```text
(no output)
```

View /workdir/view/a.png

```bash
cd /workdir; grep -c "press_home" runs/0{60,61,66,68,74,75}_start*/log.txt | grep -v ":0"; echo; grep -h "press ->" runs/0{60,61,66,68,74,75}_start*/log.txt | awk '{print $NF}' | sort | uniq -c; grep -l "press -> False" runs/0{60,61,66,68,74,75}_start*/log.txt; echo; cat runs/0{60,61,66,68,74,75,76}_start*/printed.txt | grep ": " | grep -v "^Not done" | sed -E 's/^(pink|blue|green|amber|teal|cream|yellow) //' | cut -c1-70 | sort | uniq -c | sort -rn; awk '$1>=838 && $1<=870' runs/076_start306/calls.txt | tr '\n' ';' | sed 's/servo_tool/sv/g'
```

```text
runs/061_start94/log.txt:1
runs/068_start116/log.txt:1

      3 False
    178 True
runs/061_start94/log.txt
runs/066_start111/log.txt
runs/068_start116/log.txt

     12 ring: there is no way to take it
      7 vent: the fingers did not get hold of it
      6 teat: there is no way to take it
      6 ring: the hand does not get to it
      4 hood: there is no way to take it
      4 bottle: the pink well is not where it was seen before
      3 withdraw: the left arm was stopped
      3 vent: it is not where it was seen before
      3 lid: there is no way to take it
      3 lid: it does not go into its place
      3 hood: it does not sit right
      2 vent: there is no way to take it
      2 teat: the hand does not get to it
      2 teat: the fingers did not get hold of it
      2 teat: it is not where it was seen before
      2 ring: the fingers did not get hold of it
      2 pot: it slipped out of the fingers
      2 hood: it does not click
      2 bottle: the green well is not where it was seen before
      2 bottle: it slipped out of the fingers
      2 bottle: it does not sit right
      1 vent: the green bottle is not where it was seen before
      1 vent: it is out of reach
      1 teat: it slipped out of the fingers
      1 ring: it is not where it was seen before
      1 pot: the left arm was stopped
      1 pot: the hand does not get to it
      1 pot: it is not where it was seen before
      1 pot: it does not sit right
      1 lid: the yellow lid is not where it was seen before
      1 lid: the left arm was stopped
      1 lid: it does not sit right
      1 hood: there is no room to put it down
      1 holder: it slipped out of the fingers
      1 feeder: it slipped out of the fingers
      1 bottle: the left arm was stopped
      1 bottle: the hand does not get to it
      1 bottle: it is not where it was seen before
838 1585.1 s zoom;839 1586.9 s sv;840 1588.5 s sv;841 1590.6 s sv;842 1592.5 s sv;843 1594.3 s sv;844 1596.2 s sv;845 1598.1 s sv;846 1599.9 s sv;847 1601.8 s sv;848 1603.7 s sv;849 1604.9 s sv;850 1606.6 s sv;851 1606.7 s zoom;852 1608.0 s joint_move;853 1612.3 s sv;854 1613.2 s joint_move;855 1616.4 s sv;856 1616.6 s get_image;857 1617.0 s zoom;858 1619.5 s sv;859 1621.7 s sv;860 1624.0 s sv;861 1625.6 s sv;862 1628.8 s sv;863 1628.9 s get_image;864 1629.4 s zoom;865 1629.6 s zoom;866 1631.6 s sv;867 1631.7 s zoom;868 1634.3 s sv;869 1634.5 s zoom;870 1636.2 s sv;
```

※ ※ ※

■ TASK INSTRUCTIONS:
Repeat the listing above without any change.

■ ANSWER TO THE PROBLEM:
```text
(no output)
```

View /workdir/view/a.png

```bash
cd /workdir; grep -c "press_home" runs/0{60,61,66,68,74,75}_start*/log.txt | grep -v ":0"; echo; grep -h "press ->" runs/0{60,61,66,68,74,75}_start*/log.txt | awk '{print $NF}' | sort | uniq -c; grep -l "press -> False" runs/0{60,61,66,68,74,75}_start*/log.txt; echo; cat runs/0{60,61,66,68,74,75,76}_start*/printed.txt | grep ": " | grep -v "^Not done" | sed -E 's/^(pink|blue|green|amber|teal|cream|yellow) //' | cut -c1-70 | sort | uniq -c | sort -rn; awk '$1>=838 && $1<=870' runs/076_start306/calls.txt | tr '\n' ';' | sed 's/servo_tool/sv/g'
```

```text
runs/061_start94/log.txt:1
runs/068_start116/log.txt:1

      3 False
    178 True
runs/061_start94/log.txt
runs/066_start111/log.txt
runs/068_start116/log.txt

     12 ring: there is no way to take it
      7 vent: the fingers did not get hold of it
      6 teat: there is no way to take it
      6 ring: the hand does not get to it
      4 hood: there is no way to take it
      4 bottle: the pink well is not where it was seen before
      3 withdraw: the left arm was stopped
      3 vent: it is not where it was seen before
      3 lid: there is no way to take it
      3 lid: it does not go into its place
      3 hood: it does not sit right
      2 vent: there is no way to take it
      2 teat: the hand does not get to it
      2 teat: the fingers did not get hold of it
      2 teat: it is not where it was seen before
      2 ring: the fingers did not get hold of it
      2 pot: it slipped out of the fingers
      2 hood: it does not click
      2 bottle: the green well is not where it was seen before
      2 bottle: it slipped out of the fingers
      2 bottle: it does not sit right
      1 vent: the green bottle is not where it was seen before
      1 vent: it is out of reach
      1 teat: it slipped out of the fingers
      1 ring: it is not where it was seen before
      1 pot: the left arm was stopped
      1 pot: the hand does not get to it
      1 pot: it is not where it was seen before
      1 pot: it does not sit right
      1 lid: the yellow lid is not where it was seen before
      1 lid: the left arm was stopped
      1 lid: it does not sit right
      1 hood: there is no room to put it down
      1 holder: it slipped out of the fingers
      1 feeder: it slipped out of the fingers
      1 bottle: the left arm was stopped
      1 bottle: the hand does not get to it
      1 bottle: it is not where it was seen before
838 1585.1 s zoom;839 1586.9 s sv;840 1588.5 s sv;841 1590.6 s sv;842 1592.5 s sv;843 1594.3 s sv;844 1596.2 s sv;845 1598.1 s sv;846 1599.9 s sv;847 1601.8 s sv;848 1603.7 s sv;849 1604.9 s sv;850 1606.6 s sv;851 1606.7 s zoom;852 1608.0 s joint_move;853 1612.3 s sv;854 1613.2 s joint_move;855 1616.4 s sv;856 1616.6 s get_image;857 1617.0 s zoom;858 1619.5 s sv;859 1621.7 s sv;860 1624.0 s sv;861 1625.6 s sv;862 1628.8 s sv;863 1628.9 s get_image;864 1629.4 s zoom;865 1629.6 s zoom;866 1631.6 s sv;867 1631.7 s zoom;868 1634.3 s sv;869 1634.5 s zoom;870 1636.2 s sv;
```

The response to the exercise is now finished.